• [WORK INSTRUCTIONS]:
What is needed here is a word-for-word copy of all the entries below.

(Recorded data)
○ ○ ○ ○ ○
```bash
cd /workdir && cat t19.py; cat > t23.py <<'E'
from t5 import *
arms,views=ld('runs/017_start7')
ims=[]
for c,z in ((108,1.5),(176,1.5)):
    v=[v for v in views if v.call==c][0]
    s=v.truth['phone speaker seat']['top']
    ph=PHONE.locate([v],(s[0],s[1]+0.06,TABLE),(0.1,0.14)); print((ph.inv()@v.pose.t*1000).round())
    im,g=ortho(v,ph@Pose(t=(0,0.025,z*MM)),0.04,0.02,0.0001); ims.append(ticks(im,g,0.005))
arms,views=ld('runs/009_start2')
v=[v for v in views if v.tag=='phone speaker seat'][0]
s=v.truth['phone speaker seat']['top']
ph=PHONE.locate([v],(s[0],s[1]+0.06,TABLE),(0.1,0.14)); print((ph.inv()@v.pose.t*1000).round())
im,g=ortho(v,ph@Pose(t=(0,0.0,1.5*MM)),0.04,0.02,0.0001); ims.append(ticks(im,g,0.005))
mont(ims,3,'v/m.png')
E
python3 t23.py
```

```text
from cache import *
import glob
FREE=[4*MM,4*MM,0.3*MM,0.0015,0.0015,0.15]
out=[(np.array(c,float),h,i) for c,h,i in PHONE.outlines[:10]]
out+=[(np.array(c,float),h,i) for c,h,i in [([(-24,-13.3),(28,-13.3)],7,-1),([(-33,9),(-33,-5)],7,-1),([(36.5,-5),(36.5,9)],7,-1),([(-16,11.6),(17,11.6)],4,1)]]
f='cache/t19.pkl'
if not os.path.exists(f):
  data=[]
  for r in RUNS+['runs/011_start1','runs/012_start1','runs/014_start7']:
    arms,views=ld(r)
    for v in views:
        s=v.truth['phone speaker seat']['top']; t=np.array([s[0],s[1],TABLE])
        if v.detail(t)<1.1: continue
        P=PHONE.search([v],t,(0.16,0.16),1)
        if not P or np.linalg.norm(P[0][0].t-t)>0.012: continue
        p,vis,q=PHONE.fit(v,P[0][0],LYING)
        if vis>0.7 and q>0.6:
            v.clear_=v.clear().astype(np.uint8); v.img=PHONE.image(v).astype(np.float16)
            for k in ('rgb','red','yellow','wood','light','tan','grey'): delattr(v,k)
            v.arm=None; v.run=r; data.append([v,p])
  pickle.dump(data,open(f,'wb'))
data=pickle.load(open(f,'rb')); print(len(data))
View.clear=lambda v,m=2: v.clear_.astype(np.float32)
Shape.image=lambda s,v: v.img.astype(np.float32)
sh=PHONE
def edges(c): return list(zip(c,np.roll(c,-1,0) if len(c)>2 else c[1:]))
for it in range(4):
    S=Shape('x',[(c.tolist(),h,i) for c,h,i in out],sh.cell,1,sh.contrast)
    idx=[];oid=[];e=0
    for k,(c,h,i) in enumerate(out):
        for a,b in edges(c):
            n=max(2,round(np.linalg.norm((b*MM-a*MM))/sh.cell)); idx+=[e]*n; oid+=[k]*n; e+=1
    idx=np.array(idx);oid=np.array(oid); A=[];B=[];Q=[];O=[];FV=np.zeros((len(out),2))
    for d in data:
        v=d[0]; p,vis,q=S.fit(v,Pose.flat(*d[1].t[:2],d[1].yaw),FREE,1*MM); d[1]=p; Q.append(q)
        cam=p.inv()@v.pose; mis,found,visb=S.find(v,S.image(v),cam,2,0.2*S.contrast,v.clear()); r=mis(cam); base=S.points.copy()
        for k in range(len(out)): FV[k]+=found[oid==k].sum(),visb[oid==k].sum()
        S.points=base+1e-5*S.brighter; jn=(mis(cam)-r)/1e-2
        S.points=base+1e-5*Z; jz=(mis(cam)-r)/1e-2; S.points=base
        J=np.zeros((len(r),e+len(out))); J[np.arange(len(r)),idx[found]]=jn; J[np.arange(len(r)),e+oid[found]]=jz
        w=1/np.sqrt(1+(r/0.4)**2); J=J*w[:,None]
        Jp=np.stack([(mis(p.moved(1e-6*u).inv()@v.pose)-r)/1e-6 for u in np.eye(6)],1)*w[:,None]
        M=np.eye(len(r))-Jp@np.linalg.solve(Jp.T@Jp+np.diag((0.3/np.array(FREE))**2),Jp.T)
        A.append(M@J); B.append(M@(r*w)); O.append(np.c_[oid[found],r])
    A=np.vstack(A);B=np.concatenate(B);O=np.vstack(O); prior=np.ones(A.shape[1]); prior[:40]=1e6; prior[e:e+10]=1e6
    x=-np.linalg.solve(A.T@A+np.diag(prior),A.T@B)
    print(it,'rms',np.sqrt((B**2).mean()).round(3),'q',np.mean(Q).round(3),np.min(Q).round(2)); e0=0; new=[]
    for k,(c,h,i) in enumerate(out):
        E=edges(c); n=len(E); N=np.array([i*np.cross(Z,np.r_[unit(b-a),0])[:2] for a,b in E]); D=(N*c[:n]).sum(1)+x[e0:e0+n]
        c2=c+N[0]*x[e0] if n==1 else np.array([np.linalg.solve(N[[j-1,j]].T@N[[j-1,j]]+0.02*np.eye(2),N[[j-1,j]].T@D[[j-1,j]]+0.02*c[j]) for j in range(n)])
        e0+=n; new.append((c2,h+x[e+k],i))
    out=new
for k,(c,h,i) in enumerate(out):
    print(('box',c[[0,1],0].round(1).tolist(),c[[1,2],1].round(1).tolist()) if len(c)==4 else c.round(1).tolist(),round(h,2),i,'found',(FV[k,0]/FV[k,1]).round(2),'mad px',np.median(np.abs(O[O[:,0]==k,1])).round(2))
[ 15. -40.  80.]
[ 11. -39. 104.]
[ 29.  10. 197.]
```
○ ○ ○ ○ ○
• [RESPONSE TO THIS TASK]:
```bash
cd /workdir && cat t19.py; cat > t23.py <<'E'
from t5 import *
arms,views=ld('runs/017_start7')
ims=[]
for c,z in ((108,1.5),(176,1.5)):
    v=[v for v in views if v.call==c][0]
    s=v.truth['phone speaker seat']['top']
    ph=PHONE.locate([v],(s[0],s[1]+0.06,TABLE),(0.1,0.14)); print((ph.inv()@v.pose.t*1000).round())
    im,g=ortho(v,ph@Pose(t=(0,0.025,z*MM)),0.04,0.02,0.0001); ims.append(ticks(im,g,0.005))
arms,views=ld('runs/009_start2')
v=[v for v in views if v.tag=='phone speaker seat'][0]
s=v.truth['phone speaker seat']['top']
ph=PHONE.locate([v],(s[0],s[1]+0.06,TABLE),(0.1,0.14)); print((ph.inv()@v.pose.t*1000).round())
im,g=ortho(v,ph@Pose(t=(0,0.0,1.5*MM)),0.04,0.02,0.0001); ims.append(ticks(im,g,0.005))
mont(ims,3,'v/m.png')
E
python3 t23.py
```

```text
from cache import *
import glob
FREE=[4*MM,4*MM,0.3*MM,0.0015,0.0015,0.15]
out=[(np.array(c,float),h,i) for c,h,i in PHONE.outlines[:10]]
out+=[(np.array(c,float),h,i) for c,h,i in [([(-24,-13.3),(28,-13.3)],7,-1),([(-33,9),(-33,-5)],7,-1),([(36.5,-5),(36.5,9)],7,-1),([(-16,11.6),(17,11.6)],4,1)]]
f='cache/t19.pkl'
if not os.path.exists(f):
  data=[]
  for r in RUNS+['runs/011_start1','runs/012_start1','runs/014_start7']:
    arms,views=ld(r)
    for v in views:
        s=v.truth['phone speaker seat']['top']; t=np.array([s[0],s[1],TABLE])
        if v.detail(t)<1.1: continue
        P=PHONE.search([v],t,(0.16,0.16),1)
        if not P or np.linalg.norm(P[0][0].t-t)>0.012: continue
        p,vis,q=PHONE.fit(v,P[0][0],LYING)
        if vis>0.7 and q>0.6:
            v.clear_=v.clear().astype(np.uint8); v.img=PHONE.image(v).astype(np.float16)
            for k in ('rgb','red','yellow','wood','light','tan','grey'): delattr(v,k)
            v.arm=None; v.run=r; data.append([v,p])
  pickle.dump(data,open(f,'wb'))
data=pickle.load(open(f,'rb')); print(len(data))
View.clear=lambda v,m=2: v.clear_.astype(np.float32)
Shape.image=lambda s,v: v.img.astype(np.float32)
sh=PHONE
def edges(c): return list(zip(c,np.roll(c,-1,0) if len(c)>2 else c[1:]))
for it in range(4):
    S=Shape('x',[(c.tolist(),h,i) for c,h,i in out],sh.cell,1,sh.contrast)
    idx=[];oid=[];e=0
    for k,(c,h,i) in enumerate(out):
        for a,b in edges(c):
            n=max(2,round(np.linalg.norm((b*MM-a*MM))/sh.cell)); idx+=[e]*n; oid+=[k]*n; e+=1
    idx=np.array(idx);oid=np.array(oid); A=[];B=[];Q=[];O=[];FV=np.zeros((len(out),2))
    for d in data:
        v=d[0]; p,vis,q=S.fit(v,Pose.flat(*d[1].t[:2],d[1].yaw),FREE,1*MM); d[1]=p; Q.append(q)
        cam=p.inv()@v.pose; mis,found,visb=S.find(v,S.image(v),cam,2,0.2*S.contrast,v.clear()); r=mis(cam); base=S.points.copy()
        for k in range(len(out)): FV[k]+=found[oid==k].sum(),visb[oid==k].sum()
        S.points=base+1e-5*S.brighter; jn=(mis(cam)-r)/1e-2
        S.points=base+1e-5*Z; jz=(mis(cam)-r)/1e-2; S.points=base
        J=np.zeros((len(r),e+len(out))); J[np.arange(len(r)),idx[found]]=jn; J[np.arange(len(r)),e+oid[found]]=jz
        w=1/np.sqrt(1+(r/0.4)**2); J=J*w[:,None]
        Jp=np.stack([(mis(p.moved(1e-6*u).inv()@v.pose)-r)/1e-6 for u in np.eye(6)],1)*w[:,None]
        M=np.eye(len(r))-Jp@np.linalg.solve(Jp.T@Jp+np.diag((0.3/np.array(FREE))**2),Jp.T)
        A.append(M@J); B.append(M@(r*w)); O.append(np.c_[oid[found],r])
    A=np.vstack(A);B=np.concatenate(B);O=np.vstack(O); prior=np.ones(A.shape[1]); prior[:40]=1e6; prior[e:e+10]=1e6
    x=-np.linalg.solve(A.T@A+np.diag(prior),A.T@B)
    print(it,'rms',np.sqrt((B**2).mean()).round(3),'q',np.mean(Q).round(3),np.min(Q).round(2)); e0=0; new=[]
    for k,(c,h,i) in enumerate(out):
        E=edges(c); n=len(E); N=np.array([i*np.cross(Z,np.r_[unit(b-a),0])[:2] for a,b in E]); D=(N*c[:n]).sum(1)+x[e0:e0+n]
        c2=c+N[0]*x[e0] if n==1 else np.array([np.linalg.solve(N[[j-1,j]].T@N[[j-1,j]]+0.02*np.eye(2),N[[j-1,j]].T@D[[j-1,j]]+0.02*c[j]) for j in range(n)])
        e0+=n; new.append((c2,h+x[e+k],i))
    out=new
for k,(c,h,i) in enumerate(out):
    print(('box',c[[0,1],0].round(1).tolist(),c[[1,2],1].round(1).tolist()) if len(c)==4 else c.round(1).tolist(),round(h,2),i,'found',(FV[k,0]/FV[k,1]).round(2),'mad px',np.median(np.abs(O[O[:,0]==k,1])).round(2))
[ 15. -40.  80.]
[ 11. -39. 104.]
[ 29.  10. 197.]
```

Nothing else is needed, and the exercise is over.